Cheetah Licensing

Podperson,
interesting that.

Surprises me a little, as with the AutoCad license we have we can use the 1 piece of software on 2 machines as long as they are not used concurrently (Home use license, totally legitimate for a business to have one of these).

I think the best thing for me to do to be fair to Martin will be to purchase for the MacBook, downlaod the demo on the iMac for my son to learn it on and if he really gets in to it and it is worth us utilising him as a business resource buy another licence for the iMac.

From my point of view I'd rather help support the Cheetah team knowing that I can get the support from them when needed. It's mutually beneficial.

Thanks,

Chris

This is a very similar situation to the one I found myself in a couple of years ago. I just bit the bullet and bought a second license for my son. It's the best $99 you will ever spend. Cheetah is ridiculously good value for money. Martin could charge a good deal more, and it would still be worth it.
 
[...]We had software upgrades for 20 years, everyone seemed happy with them. [...]

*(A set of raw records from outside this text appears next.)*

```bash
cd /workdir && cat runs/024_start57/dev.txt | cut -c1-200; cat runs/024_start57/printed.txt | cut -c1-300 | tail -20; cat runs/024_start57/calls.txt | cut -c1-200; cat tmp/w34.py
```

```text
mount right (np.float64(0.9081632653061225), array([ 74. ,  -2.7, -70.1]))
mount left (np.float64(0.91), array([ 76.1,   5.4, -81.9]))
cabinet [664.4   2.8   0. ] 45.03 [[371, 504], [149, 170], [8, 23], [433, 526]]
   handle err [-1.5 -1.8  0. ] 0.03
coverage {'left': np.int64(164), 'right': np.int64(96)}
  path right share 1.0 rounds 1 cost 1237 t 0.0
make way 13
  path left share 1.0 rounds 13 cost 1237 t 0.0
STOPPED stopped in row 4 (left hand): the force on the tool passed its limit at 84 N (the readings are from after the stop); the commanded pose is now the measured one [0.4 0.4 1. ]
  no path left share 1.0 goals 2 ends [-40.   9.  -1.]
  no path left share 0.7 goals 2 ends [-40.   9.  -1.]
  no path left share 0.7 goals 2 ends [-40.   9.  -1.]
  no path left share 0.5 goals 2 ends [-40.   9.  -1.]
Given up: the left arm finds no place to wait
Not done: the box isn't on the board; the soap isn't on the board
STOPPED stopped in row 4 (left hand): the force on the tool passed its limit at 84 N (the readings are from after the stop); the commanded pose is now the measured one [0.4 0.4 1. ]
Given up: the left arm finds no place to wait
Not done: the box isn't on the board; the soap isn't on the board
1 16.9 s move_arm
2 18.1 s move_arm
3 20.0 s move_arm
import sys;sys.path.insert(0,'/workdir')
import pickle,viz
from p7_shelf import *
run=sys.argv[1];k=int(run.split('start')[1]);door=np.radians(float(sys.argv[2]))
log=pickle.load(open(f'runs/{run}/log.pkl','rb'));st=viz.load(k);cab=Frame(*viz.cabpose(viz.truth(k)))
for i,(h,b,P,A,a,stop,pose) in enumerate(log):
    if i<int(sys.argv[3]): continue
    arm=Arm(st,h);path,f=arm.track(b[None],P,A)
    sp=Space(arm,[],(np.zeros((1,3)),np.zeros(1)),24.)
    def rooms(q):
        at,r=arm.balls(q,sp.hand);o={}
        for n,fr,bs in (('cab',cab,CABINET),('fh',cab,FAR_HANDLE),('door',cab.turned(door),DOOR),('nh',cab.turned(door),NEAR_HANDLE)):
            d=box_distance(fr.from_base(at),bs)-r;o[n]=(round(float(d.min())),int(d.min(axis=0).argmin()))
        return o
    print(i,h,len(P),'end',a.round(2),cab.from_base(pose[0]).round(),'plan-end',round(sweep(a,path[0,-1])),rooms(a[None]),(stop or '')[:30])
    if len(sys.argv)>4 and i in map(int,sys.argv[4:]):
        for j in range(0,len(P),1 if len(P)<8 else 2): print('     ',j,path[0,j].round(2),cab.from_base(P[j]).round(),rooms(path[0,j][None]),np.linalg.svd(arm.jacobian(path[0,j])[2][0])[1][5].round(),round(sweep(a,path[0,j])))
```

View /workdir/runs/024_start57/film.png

I don't think so. Everyone was running a different version of everything in the process and thus, file formats were incompatible. Tutorials also didn't work and instructions needed to be written for all versions of something.
 
I don't think so. Everyone was running a different version of everything in the process and thus, file formats were incompatible. Tutorials also didn't work and instructions needed to be written for all versions of something.

Software subscriptions don’t really fix that. E.g. Unity now has version pinning because you don’t want to start a big project on version X and have random breakage caused by automatic updates. Cheetah 3D, Photoshop, Maya, etc. are all platforms, not just applications, so if you have a sophisticated workflow you can’t afford to let production suffer random outages caused by changes in your platform mid-project, so you’ll end up stuck on versions AND paying for a subscription.
 
That’s true. Actually, that’s a problem that gets worse with subscriptions because companies like Adobe don’t let you use older versions indefinitely, even when you have a subscription. At some point they’ll force you to upgrade, so if you have plug-ins that only work with older versions, you’re doomed.